Irene Stein, the entrepreneur whose royal jelly business once attracted the visit of an admiring Lady Thatcher to the company's offices in Finchley, is back. Or at least, she is on her way back.

Mrs Stein discovered the virtues of royal jelly, the food of the queen bee, in 1974. By the late 1980s she was in charge of a company, Regina Health Products, that employed around 100 people and had a turnover approaching £6m.

But as the decade came to a close she was ousted from the company she had founded as its results failed to live up to City expectations.

Mrs Stein had floated the company on the stock market in 1986 thinking that the issue of shares to the public would help to fund the medical testing her products needed. In the event, she says, the listing actually helped scupper both this strategy and her career.

Now she is back, selling royal jelly capsules again from her home in Hadley Wood, north London. She says they can help to ease arthritic pain, improve the condition of ME sufferers and even aid slimmers.

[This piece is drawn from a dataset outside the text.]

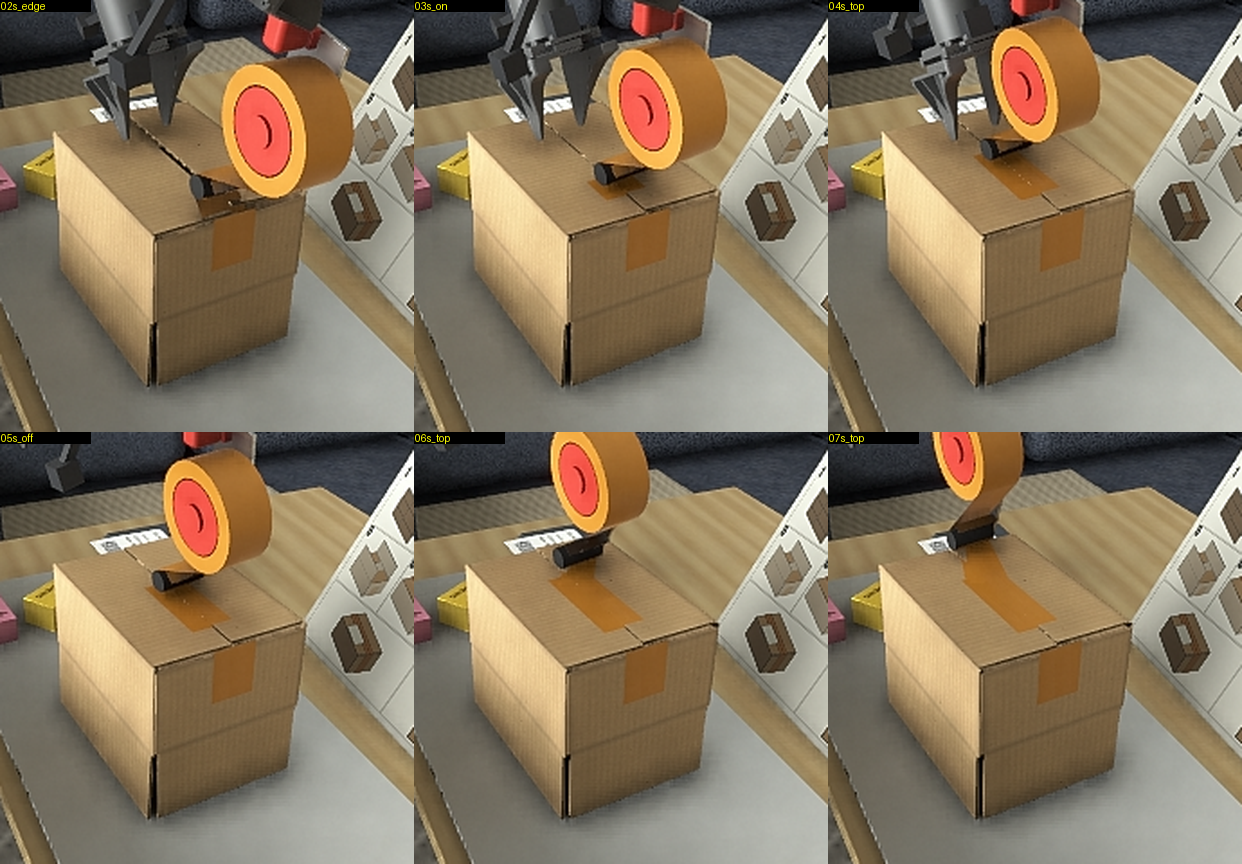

She now sells direct to consumers via mail order. A recent newspaper article resulted in 8,000 inquiries, she says.

Mrs Stein expects to reach a turnover of £500,000 this year but has no plans to go public again, even if she was able. "I do not see how companies can float and still remain in control of their strategy," she says.

Her cynicism is natural. Her downfall came a few days after a stormy meeting at the company's stockbrokers, Jacobson Townsley.

Things had not been going well. Profits were falling behind expectations; the company's products had been criticised on a BBC consumer affairs programme, Watchdog; and Lloyds Bank had just refused to increase a loan facility to the company.

"I remember the stockbrokers saying that Gerald Simler, the finance director I had known for years, should leave after he told them that we would not be making the £1m profit they were expecting that year. I thought that was unnecessary and I told them so. But by the following week, I was thrown out by the other directors." One of these was Mr Simler.

Stories emerged that it was her reluctance to cut costs that led to her downfall. She disputes this. "I never planned to take the company public, or to build an empire. It was a plan put forward by Reginald Burr, the chairman of Millwall Football Club, who acted as our financial adviser and who all but fixed up the flotation.

"I thought that the extra funding would be valuable, in that it might help me to fulfil my plans to get the products backed medically, but in fact all the City wanted was to drive more sales through retail outlets. It was just the wrong strategy, especially at the end of the 1980s when the retail trade was in the doldrums."

Mrs Stein's removal from Regina Health Products has meant that she has had virtually no contact at all with Mr Simler, a man she had known from her days growing up in Willesden, north London.

"It was all very sad. I think what made the company in the early days was the bond between the four directors," she says now.

Mr Simler, contacted at his accountancy practice, Lewis Simler, said that he did not want to talk about the episode.

"So many things happened, and it was a long time ago. There's nothing that I want to resurrect now."